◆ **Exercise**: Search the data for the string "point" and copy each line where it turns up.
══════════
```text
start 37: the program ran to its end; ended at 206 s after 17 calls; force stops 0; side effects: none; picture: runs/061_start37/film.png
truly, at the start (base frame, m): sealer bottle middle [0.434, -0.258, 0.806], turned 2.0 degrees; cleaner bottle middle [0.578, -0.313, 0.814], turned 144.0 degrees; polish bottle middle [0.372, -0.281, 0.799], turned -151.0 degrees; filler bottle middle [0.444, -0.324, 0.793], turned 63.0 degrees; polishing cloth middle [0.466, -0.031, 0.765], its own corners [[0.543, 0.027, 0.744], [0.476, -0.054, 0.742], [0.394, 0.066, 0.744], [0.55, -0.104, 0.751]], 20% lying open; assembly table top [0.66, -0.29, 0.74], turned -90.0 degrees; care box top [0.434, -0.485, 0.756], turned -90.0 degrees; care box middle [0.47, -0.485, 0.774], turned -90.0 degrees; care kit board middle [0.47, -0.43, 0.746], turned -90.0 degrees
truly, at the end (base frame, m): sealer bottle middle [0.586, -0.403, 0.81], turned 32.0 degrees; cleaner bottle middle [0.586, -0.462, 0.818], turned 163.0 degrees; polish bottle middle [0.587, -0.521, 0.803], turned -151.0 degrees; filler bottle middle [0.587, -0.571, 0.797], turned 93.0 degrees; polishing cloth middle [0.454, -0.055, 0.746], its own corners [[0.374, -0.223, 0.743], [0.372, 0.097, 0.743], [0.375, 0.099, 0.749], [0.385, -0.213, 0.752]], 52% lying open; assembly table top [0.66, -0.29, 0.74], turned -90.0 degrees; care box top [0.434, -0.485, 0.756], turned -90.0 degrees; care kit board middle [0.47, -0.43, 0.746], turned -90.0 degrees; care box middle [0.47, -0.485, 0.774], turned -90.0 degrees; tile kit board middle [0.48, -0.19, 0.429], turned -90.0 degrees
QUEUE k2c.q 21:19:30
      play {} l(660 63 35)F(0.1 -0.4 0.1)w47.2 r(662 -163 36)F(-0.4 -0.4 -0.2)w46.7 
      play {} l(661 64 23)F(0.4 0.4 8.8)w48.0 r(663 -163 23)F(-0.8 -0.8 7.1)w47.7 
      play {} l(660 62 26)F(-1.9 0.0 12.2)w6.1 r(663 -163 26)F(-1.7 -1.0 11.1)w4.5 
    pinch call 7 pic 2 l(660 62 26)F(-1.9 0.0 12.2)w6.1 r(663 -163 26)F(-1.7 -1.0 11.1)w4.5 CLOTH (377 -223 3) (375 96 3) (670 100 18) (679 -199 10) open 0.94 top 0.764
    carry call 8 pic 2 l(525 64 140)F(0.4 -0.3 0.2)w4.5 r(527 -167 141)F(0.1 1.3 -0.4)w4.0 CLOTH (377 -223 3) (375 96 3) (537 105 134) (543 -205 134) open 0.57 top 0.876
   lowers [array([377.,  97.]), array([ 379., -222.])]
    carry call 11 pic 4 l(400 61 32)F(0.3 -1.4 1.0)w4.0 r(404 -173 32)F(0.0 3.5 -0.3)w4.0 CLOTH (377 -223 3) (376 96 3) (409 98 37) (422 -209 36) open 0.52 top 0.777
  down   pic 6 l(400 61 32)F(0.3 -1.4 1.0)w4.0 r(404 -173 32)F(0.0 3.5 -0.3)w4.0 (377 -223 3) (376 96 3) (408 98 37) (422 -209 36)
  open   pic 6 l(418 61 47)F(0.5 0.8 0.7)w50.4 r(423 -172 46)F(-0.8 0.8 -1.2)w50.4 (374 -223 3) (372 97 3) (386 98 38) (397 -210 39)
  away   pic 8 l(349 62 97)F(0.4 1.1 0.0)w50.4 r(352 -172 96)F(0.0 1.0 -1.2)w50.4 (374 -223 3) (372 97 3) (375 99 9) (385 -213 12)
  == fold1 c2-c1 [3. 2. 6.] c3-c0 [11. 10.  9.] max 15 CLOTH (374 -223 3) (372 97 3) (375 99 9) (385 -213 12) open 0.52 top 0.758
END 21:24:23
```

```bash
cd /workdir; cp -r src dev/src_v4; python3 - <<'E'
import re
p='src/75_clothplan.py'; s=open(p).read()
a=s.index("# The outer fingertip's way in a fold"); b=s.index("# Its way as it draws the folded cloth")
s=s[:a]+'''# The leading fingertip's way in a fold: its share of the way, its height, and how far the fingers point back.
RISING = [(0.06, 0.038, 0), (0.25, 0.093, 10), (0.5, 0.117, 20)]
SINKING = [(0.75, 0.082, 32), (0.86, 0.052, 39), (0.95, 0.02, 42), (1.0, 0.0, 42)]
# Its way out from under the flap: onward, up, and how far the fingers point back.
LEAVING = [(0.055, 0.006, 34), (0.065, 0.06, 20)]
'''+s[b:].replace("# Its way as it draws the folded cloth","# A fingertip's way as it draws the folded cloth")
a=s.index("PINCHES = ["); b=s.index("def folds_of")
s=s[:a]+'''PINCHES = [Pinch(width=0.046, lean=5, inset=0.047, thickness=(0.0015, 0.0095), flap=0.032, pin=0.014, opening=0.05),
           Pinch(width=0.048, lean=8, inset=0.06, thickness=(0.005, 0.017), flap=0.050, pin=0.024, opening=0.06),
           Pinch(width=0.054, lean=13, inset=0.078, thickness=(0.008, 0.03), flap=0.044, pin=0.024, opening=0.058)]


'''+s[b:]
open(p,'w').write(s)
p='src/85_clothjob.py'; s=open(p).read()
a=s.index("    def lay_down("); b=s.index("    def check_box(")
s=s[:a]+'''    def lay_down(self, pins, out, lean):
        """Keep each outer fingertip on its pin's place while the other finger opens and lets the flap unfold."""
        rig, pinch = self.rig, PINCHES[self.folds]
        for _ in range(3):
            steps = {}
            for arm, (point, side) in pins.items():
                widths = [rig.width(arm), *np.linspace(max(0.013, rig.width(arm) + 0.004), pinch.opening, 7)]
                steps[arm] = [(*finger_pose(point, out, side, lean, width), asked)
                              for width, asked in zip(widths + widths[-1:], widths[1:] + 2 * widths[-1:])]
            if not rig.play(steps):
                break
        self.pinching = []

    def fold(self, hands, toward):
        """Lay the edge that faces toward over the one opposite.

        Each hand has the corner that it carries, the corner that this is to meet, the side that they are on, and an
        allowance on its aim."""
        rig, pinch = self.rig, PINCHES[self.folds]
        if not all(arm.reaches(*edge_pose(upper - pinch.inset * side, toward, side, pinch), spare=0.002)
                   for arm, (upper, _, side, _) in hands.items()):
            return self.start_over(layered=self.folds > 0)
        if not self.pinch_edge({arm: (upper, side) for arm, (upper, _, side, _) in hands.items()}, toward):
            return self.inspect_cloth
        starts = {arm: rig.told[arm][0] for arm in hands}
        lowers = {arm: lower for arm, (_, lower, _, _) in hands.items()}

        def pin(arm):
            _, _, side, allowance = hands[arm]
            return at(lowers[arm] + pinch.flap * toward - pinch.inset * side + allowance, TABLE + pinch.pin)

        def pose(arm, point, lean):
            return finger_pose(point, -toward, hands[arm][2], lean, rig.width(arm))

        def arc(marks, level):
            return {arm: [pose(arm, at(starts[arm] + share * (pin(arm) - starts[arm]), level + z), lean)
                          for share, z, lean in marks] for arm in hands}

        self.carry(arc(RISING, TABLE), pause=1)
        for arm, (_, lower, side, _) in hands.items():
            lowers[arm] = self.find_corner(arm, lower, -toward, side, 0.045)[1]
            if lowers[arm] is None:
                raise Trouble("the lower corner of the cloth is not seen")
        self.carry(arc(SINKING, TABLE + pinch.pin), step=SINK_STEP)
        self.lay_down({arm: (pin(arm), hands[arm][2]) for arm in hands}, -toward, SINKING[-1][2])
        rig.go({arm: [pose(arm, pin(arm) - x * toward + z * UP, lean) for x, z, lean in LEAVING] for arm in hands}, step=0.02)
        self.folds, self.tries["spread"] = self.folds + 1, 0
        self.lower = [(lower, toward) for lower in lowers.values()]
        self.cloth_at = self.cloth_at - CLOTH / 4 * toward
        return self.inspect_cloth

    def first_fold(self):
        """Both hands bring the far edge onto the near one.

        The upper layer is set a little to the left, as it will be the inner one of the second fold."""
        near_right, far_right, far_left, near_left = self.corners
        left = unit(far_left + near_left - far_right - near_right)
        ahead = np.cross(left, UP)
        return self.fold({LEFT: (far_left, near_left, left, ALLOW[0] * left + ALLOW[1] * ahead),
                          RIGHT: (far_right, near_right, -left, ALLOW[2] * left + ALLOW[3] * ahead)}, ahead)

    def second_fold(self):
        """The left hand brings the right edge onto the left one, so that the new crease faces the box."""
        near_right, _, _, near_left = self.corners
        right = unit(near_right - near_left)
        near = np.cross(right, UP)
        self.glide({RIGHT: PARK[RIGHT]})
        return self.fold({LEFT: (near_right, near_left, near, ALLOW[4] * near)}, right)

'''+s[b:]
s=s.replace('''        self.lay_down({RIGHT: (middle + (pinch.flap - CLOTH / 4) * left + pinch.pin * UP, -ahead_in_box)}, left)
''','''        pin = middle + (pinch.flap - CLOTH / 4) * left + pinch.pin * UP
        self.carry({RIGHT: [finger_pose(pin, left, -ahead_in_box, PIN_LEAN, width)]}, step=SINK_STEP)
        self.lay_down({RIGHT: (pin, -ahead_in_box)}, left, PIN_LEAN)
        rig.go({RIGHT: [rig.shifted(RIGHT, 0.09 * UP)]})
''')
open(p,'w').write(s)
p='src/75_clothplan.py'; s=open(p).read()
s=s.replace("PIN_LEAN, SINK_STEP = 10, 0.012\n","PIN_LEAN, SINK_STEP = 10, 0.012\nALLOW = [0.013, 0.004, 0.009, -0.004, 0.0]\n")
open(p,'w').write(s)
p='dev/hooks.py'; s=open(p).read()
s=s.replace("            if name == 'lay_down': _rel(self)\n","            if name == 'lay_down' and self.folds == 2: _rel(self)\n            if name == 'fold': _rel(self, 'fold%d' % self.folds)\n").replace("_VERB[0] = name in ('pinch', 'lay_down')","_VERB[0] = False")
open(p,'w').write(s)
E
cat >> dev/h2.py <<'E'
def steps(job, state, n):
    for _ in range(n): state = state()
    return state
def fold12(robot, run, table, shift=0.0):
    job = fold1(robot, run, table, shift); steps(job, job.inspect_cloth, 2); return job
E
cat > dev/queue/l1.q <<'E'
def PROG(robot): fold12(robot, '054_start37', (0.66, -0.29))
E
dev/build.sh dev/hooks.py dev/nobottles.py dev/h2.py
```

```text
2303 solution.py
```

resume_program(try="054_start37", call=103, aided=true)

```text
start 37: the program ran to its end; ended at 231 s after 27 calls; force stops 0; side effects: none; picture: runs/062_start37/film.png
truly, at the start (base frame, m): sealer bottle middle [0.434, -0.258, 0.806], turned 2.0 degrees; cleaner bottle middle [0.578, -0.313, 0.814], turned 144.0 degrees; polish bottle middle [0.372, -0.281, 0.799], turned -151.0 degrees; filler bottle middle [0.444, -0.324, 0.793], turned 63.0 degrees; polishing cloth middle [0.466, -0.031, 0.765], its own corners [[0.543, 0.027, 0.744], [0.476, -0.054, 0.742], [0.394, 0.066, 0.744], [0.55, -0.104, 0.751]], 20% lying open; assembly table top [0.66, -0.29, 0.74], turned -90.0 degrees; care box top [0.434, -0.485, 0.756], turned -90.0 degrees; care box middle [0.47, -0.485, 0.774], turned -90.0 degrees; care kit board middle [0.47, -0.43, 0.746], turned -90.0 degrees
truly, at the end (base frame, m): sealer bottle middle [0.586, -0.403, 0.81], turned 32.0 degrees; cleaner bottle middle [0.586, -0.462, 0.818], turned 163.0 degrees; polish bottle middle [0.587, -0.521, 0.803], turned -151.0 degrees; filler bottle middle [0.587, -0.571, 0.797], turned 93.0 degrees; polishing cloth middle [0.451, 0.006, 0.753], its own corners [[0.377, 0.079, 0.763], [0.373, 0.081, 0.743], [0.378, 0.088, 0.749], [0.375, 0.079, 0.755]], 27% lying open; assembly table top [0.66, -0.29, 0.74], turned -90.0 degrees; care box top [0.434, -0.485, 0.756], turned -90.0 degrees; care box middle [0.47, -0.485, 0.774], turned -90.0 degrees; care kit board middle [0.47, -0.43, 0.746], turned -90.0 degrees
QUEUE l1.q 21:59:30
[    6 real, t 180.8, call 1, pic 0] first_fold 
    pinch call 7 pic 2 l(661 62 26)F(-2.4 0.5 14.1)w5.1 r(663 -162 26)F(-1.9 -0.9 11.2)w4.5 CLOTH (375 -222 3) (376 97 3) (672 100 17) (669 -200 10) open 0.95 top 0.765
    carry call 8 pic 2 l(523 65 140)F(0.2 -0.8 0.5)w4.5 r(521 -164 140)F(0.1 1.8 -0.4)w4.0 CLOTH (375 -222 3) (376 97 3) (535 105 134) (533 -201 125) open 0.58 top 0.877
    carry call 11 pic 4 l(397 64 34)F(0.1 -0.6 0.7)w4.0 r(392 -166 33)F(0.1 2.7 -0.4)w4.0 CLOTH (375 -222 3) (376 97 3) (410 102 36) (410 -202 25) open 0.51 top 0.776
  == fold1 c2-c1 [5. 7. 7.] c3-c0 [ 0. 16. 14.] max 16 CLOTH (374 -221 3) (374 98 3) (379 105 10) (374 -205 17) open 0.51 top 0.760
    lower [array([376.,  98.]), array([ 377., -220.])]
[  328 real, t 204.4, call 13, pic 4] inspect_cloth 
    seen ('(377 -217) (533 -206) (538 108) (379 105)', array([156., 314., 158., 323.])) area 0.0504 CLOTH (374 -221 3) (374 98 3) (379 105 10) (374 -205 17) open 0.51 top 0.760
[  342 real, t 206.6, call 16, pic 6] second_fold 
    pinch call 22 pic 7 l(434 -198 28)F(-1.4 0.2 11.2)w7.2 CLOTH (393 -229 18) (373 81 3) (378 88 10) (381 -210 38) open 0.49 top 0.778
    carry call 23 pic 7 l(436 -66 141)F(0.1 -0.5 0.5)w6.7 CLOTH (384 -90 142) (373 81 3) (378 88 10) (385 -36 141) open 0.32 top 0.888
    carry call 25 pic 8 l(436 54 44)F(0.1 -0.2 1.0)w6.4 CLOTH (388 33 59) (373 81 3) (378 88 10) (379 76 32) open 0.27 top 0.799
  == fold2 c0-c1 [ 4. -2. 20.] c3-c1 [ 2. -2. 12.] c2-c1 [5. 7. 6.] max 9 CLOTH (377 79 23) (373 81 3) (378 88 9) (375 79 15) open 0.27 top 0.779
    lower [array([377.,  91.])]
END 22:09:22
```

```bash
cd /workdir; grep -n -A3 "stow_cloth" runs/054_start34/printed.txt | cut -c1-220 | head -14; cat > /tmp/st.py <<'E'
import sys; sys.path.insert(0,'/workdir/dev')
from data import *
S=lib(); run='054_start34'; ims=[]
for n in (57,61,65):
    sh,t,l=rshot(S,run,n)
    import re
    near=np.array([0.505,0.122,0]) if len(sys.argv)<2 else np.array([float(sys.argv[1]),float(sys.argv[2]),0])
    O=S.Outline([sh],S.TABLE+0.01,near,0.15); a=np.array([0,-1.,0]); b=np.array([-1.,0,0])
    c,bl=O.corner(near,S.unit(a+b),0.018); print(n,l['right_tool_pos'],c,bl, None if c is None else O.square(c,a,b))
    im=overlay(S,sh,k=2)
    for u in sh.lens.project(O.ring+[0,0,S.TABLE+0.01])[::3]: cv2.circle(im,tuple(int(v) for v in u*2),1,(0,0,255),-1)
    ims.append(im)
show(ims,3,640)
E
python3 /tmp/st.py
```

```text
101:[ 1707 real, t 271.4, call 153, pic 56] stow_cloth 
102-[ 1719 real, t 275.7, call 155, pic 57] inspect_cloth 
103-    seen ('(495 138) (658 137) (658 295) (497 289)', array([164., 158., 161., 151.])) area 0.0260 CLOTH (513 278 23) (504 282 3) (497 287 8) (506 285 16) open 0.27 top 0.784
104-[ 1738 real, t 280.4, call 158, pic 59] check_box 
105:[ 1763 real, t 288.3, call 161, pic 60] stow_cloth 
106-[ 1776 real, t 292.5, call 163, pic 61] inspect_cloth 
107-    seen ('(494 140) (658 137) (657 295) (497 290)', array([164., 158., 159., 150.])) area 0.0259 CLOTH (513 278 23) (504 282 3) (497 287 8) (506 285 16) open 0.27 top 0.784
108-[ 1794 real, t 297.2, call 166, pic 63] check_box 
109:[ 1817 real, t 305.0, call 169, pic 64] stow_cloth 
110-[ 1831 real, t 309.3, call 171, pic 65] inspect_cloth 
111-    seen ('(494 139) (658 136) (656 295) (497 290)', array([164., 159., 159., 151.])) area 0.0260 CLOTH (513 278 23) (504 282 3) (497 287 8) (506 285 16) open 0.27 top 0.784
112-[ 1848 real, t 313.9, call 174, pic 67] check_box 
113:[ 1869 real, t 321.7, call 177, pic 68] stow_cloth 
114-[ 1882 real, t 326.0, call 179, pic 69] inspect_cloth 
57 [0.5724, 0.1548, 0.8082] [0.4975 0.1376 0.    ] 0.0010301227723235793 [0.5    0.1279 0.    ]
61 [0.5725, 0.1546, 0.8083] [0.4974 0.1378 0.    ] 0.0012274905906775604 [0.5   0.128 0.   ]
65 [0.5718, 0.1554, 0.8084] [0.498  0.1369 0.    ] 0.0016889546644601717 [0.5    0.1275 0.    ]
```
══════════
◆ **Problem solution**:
s=s[:a]+'''# The leading fingertip's way in a fold: its share of the way, its height, and how far the fingers point back.
# Its way out from under the flap: onward, up, and how far the fingers point back.
            for arm, (point, side) in pins.items():
                steps[arm] = [(*finger_pose(point, out, side, lean, width), asked)
        def pose(arm, point, lean):
            return finger_pose(point, -toward, hands[arm][2], lean, rig.width(arm))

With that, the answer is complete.